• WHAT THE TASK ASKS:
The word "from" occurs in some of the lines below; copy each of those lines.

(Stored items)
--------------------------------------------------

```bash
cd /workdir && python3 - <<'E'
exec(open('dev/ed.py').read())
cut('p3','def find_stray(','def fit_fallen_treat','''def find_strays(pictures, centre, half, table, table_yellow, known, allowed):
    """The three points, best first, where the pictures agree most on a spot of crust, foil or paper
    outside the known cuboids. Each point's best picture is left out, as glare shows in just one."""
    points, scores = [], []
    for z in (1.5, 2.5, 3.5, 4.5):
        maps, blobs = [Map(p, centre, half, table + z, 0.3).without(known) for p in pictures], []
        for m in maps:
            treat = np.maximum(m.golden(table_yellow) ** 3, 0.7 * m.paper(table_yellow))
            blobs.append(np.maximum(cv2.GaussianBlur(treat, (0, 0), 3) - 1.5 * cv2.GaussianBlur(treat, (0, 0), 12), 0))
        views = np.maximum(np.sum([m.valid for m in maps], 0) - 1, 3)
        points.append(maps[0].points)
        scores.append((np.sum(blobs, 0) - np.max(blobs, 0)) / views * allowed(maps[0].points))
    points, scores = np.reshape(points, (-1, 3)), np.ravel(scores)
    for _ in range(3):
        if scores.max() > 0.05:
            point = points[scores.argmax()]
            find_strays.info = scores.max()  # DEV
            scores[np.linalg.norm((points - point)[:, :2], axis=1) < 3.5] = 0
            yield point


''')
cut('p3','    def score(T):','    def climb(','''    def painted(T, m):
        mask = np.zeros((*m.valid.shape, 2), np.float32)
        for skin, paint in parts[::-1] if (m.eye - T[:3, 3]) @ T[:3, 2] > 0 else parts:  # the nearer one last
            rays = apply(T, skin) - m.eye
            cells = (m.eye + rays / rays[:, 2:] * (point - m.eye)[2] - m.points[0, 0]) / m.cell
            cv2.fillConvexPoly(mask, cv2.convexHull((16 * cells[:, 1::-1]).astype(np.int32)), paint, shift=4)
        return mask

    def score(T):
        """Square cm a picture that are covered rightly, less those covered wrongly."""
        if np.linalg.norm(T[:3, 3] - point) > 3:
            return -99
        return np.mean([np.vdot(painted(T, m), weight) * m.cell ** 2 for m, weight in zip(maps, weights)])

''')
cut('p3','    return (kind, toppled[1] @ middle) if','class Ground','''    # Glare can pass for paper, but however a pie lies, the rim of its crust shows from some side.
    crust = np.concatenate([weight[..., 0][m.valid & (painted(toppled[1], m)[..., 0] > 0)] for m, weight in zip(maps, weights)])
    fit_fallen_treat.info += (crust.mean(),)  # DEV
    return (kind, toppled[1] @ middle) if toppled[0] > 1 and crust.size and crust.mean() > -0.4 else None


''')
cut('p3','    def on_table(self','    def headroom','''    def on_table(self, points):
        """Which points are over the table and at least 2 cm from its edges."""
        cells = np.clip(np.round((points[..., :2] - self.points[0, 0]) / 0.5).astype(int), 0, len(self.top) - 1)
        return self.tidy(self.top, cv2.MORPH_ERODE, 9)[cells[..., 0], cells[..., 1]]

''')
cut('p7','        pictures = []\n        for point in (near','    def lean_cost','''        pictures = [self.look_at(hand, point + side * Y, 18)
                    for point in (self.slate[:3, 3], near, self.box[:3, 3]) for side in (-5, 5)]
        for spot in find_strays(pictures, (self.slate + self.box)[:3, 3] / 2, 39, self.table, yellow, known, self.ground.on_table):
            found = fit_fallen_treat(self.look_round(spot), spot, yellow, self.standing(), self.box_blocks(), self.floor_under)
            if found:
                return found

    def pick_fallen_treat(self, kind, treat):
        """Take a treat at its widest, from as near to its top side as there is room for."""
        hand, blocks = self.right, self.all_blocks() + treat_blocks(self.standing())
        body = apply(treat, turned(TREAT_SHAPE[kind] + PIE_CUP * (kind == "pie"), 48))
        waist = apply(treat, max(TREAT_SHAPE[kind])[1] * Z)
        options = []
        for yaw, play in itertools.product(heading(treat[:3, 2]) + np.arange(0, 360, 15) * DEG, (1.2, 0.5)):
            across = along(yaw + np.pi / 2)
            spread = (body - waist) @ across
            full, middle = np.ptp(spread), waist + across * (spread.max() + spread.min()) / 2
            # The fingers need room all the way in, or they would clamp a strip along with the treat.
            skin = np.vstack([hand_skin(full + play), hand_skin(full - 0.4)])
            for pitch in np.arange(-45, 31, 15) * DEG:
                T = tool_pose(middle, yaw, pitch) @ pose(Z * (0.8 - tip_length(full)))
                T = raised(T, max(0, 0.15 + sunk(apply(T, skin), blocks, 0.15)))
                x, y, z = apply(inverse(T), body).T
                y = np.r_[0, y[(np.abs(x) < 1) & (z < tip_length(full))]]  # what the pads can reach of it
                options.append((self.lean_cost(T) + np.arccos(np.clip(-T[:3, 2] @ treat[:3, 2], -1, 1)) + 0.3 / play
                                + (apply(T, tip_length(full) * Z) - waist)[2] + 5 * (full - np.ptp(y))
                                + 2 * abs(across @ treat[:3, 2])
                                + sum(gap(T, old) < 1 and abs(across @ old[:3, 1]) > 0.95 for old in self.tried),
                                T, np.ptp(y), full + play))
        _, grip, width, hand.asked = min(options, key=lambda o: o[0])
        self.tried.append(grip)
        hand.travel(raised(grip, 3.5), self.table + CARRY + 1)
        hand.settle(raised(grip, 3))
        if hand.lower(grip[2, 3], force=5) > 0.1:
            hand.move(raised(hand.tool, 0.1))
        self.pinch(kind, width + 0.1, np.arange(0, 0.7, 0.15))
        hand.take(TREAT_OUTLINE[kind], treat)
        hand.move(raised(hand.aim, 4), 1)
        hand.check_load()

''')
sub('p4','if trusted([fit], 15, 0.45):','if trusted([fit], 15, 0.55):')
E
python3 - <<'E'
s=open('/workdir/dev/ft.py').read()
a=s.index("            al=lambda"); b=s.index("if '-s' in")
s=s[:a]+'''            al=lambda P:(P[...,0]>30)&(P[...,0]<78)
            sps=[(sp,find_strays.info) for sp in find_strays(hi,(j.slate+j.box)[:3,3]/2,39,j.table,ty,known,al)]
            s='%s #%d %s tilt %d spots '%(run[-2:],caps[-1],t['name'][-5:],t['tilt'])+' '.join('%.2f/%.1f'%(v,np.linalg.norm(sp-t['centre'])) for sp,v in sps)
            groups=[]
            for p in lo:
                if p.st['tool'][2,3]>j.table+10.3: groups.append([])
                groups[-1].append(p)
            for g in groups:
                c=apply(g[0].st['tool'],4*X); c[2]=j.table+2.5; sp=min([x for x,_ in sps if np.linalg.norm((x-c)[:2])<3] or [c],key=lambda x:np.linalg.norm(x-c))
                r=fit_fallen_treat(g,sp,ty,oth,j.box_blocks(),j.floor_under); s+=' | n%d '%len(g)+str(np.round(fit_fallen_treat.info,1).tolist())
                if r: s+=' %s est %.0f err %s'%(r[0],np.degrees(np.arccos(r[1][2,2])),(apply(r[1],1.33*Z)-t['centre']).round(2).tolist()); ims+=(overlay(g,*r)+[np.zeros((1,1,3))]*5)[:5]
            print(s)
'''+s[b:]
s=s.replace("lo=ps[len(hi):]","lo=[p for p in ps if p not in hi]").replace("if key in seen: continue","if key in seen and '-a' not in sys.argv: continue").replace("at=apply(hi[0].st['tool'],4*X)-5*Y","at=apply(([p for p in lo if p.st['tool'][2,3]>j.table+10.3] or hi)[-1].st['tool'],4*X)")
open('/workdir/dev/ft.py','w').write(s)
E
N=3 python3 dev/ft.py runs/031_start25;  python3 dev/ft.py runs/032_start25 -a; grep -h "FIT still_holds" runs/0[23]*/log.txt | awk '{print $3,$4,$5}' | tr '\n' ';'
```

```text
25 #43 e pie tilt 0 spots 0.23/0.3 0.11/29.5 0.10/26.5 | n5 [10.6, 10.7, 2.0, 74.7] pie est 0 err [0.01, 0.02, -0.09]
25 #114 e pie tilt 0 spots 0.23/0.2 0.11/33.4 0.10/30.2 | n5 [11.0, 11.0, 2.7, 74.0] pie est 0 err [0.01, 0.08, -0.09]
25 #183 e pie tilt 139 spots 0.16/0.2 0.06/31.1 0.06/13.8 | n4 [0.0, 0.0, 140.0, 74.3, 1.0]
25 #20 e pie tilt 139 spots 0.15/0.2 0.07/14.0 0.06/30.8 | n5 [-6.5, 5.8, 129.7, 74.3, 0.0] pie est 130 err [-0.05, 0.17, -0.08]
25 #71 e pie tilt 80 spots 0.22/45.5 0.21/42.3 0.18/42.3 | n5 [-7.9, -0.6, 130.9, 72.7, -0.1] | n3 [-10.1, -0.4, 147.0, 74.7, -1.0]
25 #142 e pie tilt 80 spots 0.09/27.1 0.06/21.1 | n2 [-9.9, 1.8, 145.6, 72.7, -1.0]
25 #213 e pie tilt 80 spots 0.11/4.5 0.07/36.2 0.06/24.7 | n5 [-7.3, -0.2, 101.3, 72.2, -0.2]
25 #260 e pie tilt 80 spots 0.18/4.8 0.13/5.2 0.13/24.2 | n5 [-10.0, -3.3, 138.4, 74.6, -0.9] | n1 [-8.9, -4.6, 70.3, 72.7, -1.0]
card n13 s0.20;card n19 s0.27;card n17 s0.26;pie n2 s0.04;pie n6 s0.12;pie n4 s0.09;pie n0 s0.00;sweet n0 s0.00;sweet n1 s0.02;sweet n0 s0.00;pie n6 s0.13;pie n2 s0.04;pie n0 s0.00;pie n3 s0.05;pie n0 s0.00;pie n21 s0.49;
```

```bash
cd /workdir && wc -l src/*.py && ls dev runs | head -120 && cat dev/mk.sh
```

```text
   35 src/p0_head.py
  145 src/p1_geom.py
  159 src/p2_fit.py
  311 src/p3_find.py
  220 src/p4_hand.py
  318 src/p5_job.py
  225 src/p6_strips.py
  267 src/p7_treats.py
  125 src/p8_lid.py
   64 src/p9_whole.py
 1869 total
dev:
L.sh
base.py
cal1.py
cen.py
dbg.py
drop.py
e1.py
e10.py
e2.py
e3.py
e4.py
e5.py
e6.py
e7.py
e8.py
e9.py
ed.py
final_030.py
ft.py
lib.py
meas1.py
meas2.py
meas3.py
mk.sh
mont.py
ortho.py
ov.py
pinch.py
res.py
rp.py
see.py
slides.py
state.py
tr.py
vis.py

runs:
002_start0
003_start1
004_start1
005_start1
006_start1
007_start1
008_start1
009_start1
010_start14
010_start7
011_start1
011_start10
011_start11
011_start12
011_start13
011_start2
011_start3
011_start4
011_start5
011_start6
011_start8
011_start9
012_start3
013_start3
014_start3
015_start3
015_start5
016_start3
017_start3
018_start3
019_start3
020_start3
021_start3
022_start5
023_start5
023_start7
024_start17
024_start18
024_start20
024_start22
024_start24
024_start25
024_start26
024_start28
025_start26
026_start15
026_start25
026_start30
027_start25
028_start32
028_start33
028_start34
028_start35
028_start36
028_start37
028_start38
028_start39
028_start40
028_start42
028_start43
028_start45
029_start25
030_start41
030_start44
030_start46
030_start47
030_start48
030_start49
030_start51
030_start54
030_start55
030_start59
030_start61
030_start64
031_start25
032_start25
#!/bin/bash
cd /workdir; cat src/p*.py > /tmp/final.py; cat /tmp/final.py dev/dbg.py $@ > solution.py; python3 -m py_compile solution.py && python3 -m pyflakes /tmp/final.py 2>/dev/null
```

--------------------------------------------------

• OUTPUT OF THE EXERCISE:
cut('p3','    return (kind, toppled[1] @ middle) if','class Ground','''    # Glare can pass for paper, but however a pie lies, the rim of its crust shows from some side.
        """Which points are over the table and at least 2 cm from its edges."""
        """Take a treat at its widest, from as near to its top side as there is room for."""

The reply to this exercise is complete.